Our last glimpse of land was seen 6 hours into the passage, the sunset was spectacular and the proper sailing had begun. As night fell I couldn’t help but to feel amazed by the eeriness but novel impression of a moonless night at sea. It was on, we were off.
Living on board for 6 days with Sandie prior to launching gave us plenty of time to get acquainted with the Shard. We had arranged the food reserves and placed the safety gear and prepped the navigation station. In one hour of sailing the squal had undone what it took us 6 days to do, it redecorated the place. Two dozen eggs were waltzing around with beer bottles and half the kitchen flew to one side as the head sail tilted the entire yacht. The irony is that we were expecting more of the same winds but from the east the next day. Rearranging for the third time was necessary in order to avoid more involuntary redecorating.
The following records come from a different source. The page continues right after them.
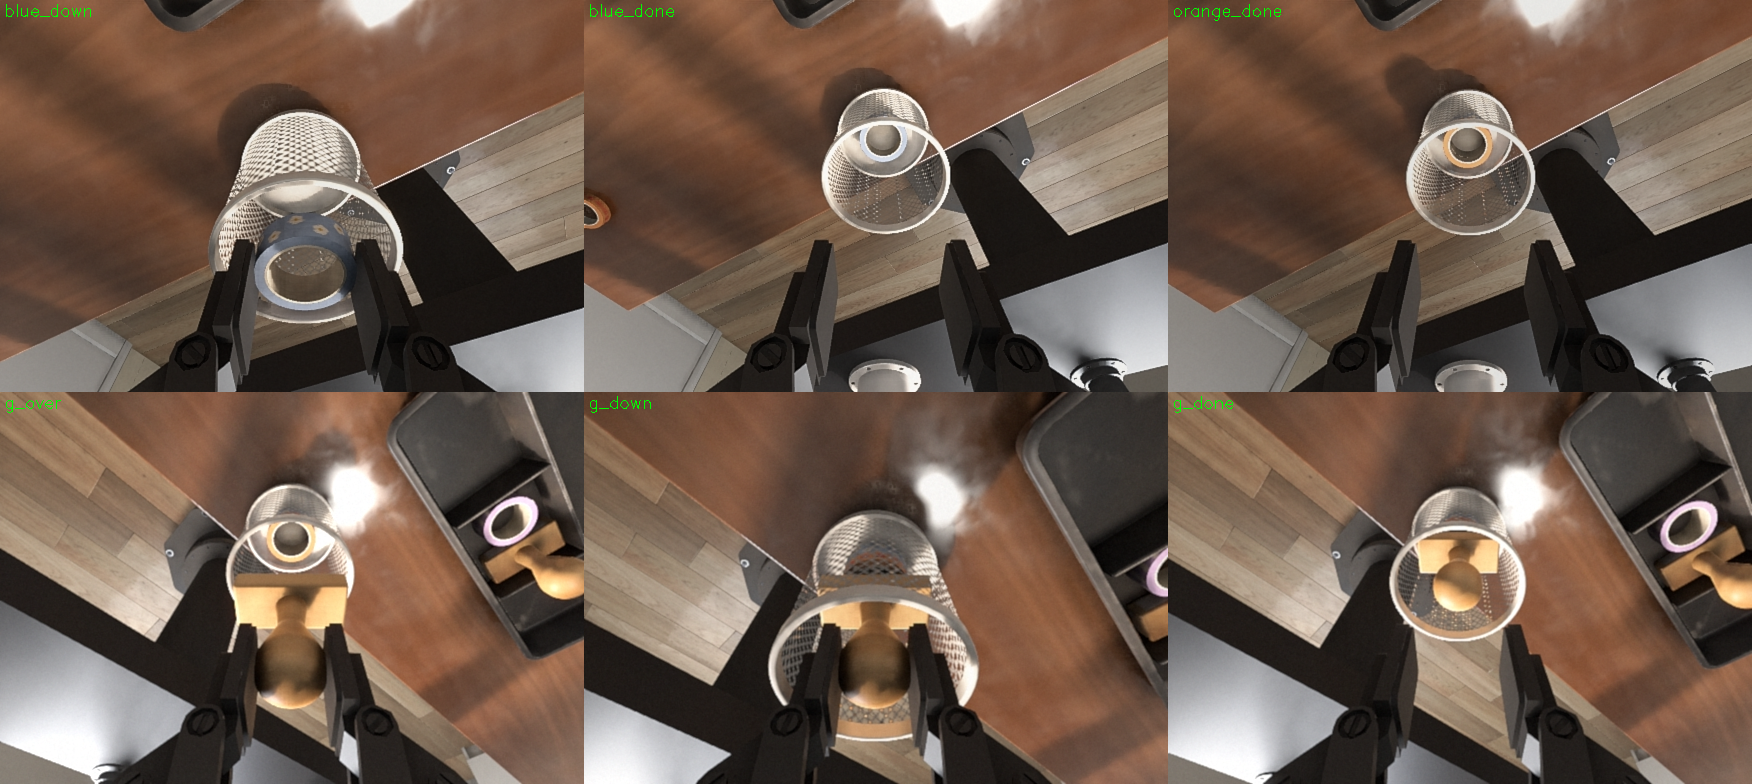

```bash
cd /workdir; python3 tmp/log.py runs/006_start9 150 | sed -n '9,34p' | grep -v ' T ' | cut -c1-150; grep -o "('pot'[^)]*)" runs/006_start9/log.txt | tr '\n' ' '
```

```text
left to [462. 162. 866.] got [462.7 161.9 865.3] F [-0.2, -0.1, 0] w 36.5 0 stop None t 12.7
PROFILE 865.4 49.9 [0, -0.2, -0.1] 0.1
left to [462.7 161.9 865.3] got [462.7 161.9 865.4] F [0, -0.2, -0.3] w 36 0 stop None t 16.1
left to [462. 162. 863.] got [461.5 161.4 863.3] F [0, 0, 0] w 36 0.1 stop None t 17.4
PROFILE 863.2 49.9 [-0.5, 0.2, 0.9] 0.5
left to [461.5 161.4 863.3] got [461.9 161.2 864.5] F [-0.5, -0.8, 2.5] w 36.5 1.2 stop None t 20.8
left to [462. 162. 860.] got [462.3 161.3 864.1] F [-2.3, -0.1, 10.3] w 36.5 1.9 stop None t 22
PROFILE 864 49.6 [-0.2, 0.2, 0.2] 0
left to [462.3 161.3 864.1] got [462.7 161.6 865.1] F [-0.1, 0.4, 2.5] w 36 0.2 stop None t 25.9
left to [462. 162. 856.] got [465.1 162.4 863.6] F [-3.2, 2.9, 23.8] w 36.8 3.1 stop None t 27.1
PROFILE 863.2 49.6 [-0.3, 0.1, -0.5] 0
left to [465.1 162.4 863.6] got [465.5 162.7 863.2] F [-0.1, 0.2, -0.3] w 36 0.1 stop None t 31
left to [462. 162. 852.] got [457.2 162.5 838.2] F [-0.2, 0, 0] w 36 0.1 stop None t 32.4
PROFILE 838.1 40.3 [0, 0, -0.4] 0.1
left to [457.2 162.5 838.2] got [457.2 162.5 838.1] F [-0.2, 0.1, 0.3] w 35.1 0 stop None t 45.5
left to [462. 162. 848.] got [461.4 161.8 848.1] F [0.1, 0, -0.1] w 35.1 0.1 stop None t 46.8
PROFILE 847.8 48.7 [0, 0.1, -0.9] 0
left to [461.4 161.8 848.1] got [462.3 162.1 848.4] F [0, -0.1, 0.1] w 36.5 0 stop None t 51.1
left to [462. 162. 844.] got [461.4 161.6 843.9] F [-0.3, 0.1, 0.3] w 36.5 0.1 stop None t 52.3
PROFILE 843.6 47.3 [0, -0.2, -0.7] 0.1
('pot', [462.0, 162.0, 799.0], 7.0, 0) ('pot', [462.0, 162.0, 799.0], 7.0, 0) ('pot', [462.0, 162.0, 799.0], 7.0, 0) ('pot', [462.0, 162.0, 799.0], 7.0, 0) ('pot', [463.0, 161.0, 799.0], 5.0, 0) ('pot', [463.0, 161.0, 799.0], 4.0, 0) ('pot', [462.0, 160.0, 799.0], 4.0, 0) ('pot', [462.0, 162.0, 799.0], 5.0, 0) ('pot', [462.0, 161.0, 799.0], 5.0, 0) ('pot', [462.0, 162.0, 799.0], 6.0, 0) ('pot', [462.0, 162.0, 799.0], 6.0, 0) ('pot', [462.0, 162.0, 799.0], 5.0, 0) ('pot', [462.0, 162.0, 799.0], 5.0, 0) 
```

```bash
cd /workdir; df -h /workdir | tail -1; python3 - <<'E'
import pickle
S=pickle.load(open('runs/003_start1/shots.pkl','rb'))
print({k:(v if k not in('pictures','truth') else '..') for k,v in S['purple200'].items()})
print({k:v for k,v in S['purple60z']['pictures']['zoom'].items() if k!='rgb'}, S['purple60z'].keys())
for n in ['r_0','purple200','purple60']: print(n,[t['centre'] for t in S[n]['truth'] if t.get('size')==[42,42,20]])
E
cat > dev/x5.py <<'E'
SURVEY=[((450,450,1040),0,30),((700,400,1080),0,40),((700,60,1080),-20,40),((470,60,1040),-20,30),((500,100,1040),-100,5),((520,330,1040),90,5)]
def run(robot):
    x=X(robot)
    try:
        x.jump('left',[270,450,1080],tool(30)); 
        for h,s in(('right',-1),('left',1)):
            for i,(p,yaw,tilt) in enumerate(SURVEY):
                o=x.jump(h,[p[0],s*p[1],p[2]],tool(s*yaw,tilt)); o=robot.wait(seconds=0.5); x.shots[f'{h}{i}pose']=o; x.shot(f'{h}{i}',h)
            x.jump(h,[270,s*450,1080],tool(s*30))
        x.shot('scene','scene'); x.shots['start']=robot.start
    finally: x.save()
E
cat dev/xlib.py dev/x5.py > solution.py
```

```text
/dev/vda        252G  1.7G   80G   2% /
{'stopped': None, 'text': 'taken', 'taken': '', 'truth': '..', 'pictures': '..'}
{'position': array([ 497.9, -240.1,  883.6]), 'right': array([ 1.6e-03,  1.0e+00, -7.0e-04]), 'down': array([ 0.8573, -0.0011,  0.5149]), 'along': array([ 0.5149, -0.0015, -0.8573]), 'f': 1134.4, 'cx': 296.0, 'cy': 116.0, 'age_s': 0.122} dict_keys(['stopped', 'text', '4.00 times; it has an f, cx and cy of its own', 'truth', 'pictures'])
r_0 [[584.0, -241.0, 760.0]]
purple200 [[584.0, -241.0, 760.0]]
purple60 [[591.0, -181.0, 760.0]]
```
One of our main jobs on board was performing shifts, or watches. I was blessed with two night shifts, or one night and a twilight one. Witnessing the entire Milky Way shift throughout the night while reading our bearing with the Southern Cross was simply fantastic. Amidst all this romantic display befell upon me the need to remain awake, and luckily I still had a few tricks up my sleeve from my army days. One such trick is what I dubbed deteriorating comfort, in which one lays or sits in a manner that initially provides warmth and comfort. After 10 minutes one gets colder and experiences cramps, then 10 minutes on none of either, due to the numbness of the buttock and legs. This in turn indicates it’s time to change posture. The second trick is known as precarious comfort, in which the subject sits or lays in a way that will surely guarantee a crash landing on the next surface, a deck in this instance, and this ensures that no sleep ensues.